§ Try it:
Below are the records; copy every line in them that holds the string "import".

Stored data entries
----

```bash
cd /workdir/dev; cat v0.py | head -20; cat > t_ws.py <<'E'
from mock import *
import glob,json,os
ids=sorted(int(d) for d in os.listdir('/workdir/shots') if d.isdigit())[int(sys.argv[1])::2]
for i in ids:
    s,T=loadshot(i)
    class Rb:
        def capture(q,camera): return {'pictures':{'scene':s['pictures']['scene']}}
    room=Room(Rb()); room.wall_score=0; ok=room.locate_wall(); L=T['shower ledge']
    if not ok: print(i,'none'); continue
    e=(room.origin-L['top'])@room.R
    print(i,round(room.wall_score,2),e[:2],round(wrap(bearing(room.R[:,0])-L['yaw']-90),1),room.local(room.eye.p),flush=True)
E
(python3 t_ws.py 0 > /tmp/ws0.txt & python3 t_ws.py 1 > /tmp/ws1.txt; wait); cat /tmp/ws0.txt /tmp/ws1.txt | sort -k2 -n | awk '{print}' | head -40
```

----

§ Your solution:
from mock import *
import glob,json,os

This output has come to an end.